As pesquisas foram analisadas sob a ótica da Psicodinâmica do Trabalho, ramo da ciência desenvolvido pelo psicanalista francês Cristophe Dejours na década de 1980. Esta abordagem se propõe a analisar a forma com que o trabalhador lida com o sofrimento gerado pela própria organização do trabalho. “Foi uma escolha dos pesquisadores realizar uma investigação qualitativa, por meio de entrevistas individuais e grupos focais, como forma de ouvir a singularidade de cada um”, afirmou.

Magistrados e Servidores

Juiz Leonardo Wandelli

O juiz Leonardo Vieira Wandelli,  titular da 5ª Vara do Trabalho de São José dos Pinhais, e a servidora Thais de Almeida trataram respectivamente da situação de magistrados e servidores. A partir de suas apresentações, foi possível perceber o quanto o Poder Judiciário é heterogêneo não apenas nas atividades realizadas, mas na própria percepção que os seus trabalhadores têm daquilo que fazem diariamente.

O magistrado destacou que a função de um juiz não é julgar processos; julgar é apenas um dos meios para se atingirem os fins da Justiça, que dizem respeito à solução de conflitos. “Quando somos levados a romper com o sentido coletivo e individual do trabalho, trair os valores da profissão que tanto nos custou a adquirir, isso nos traz esse sofrimento ético. Um magistrado antigo que participou da pesquisa falou algo que sintetiza essa perda de sentido quando disse que ‘deixou de ser juiz quando passou a priorizar a quantidade sobre a qualidade’”, comentou.

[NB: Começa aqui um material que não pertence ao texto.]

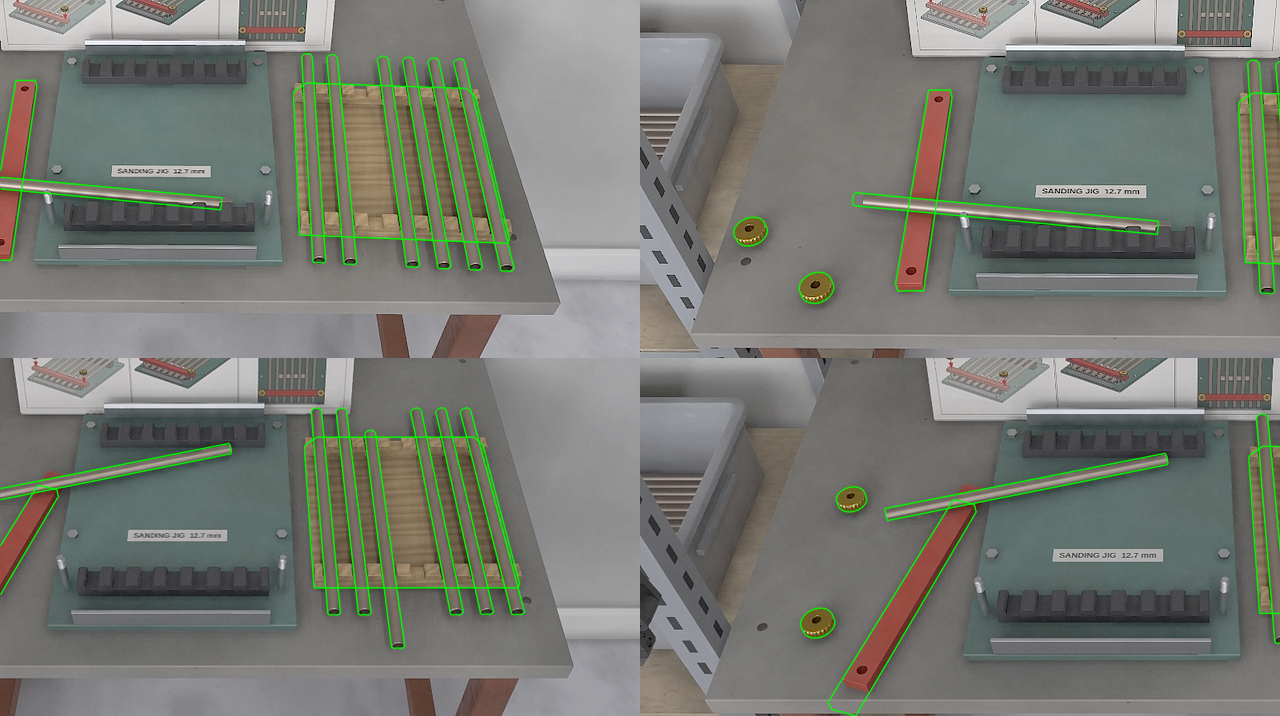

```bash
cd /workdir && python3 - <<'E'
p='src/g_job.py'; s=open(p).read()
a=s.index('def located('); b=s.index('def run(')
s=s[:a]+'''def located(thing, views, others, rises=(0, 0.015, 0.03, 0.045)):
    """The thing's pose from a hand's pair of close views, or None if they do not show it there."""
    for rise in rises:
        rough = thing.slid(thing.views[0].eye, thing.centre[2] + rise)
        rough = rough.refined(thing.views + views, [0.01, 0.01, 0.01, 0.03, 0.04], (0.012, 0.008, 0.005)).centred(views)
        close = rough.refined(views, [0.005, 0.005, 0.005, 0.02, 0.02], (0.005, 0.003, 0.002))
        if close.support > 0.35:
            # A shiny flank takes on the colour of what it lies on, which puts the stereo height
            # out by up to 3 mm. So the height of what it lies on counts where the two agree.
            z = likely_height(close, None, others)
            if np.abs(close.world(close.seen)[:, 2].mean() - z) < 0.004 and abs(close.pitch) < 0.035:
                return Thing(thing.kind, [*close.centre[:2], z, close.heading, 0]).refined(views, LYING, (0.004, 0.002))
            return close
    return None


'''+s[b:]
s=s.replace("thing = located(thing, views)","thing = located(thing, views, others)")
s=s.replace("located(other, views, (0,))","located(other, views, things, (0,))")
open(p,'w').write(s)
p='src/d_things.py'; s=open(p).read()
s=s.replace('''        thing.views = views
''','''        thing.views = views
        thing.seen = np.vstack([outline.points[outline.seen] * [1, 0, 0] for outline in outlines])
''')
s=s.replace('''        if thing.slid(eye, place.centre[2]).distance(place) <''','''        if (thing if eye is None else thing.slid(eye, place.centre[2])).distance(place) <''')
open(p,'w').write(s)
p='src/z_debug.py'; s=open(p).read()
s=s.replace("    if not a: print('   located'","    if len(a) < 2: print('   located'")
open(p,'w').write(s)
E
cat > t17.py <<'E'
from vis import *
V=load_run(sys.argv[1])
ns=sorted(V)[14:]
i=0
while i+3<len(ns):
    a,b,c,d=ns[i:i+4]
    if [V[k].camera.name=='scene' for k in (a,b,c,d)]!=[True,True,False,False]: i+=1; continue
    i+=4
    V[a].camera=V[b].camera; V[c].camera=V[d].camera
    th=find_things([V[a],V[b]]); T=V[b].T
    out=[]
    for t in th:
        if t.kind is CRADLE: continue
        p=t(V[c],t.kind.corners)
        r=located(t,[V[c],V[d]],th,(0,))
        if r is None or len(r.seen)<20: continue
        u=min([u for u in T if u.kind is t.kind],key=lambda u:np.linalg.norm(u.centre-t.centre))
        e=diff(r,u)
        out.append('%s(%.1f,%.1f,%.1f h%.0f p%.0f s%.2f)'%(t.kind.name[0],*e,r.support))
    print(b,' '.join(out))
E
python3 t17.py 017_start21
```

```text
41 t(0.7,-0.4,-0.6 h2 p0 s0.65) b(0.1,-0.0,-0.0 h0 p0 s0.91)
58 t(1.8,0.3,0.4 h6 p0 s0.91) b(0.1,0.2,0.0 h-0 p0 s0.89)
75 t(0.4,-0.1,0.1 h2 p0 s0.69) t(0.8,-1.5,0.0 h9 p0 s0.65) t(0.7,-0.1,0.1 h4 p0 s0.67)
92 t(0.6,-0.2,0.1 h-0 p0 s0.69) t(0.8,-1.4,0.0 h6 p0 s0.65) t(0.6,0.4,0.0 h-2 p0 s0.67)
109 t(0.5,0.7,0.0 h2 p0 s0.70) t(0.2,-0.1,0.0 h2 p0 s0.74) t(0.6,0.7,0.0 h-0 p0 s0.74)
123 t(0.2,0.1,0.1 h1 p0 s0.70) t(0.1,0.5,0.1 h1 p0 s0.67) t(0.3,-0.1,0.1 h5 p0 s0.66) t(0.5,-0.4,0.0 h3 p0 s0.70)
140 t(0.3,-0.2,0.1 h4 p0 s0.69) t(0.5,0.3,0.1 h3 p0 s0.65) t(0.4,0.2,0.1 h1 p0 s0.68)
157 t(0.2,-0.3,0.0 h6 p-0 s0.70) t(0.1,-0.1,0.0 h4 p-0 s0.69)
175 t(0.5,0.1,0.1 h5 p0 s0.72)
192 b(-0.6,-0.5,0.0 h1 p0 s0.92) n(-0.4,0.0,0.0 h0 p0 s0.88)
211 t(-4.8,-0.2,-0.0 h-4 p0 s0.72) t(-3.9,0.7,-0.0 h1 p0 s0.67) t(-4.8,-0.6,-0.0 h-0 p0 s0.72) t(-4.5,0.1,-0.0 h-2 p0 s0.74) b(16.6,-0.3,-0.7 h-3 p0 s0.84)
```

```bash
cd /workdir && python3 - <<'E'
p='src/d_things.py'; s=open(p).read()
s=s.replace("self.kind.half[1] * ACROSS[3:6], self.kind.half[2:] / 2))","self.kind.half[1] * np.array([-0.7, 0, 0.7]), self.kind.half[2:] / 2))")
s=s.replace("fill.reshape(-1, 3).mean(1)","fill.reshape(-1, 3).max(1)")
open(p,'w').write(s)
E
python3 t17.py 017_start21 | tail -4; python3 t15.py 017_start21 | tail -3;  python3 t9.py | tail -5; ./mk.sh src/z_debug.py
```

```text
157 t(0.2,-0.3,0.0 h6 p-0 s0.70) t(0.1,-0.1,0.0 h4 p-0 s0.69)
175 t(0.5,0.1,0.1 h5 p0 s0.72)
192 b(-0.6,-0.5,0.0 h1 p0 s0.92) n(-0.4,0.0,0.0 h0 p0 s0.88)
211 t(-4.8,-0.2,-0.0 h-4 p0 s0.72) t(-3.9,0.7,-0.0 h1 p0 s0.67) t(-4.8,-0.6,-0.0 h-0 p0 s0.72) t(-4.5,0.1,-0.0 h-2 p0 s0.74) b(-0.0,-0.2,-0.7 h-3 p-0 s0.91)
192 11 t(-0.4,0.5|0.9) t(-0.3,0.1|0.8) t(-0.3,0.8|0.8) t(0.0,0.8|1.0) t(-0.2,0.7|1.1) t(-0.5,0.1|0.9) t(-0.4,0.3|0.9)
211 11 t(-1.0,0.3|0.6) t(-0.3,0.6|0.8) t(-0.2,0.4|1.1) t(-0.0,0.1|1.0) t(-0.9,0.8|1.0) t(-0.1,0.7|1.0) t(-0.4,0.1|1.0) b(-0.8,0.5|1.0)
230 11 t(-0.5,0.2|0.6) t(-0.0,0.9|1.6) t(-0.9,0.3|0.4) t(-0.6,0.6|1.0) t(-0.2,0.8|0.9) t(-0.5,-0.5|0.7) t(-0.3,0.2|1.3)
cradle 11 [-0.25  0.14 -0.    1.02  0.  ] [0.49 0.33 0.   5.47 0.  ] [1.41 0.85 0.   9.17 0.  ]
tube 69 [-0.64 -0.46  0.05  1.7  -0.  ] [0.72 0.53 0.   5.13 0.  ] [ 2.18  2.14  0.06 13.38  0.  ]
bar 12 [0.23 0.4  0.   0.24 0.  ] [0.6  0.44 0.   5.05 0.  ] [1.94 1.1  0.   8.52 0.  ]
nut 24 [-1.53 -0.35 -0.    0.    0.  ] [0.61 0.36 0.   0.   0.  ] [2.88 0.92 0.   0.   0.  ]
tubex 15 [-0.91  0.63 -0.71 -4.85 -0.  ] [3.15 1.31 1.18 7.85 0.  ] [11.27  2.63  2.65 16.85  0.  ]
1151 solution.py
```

Em sua fala, a servidora Thais destacou que, enquanto magistrados têm uma vivência mais direta do sentido do próprio trabalho, os servidores constroem este sentido de forma fragmentada e indireta. Portanto, o risco de o trabalho produzir alienação é alto. “Para os servidores ouvidos na pesquisa, o sentido do trabalho está na confiança do papel da instituição para o jurisdicionado, para a sociedade. Quando não se percebe mais este efeito do próprio trabalho na sociedade, o sentido se perde”, destacou.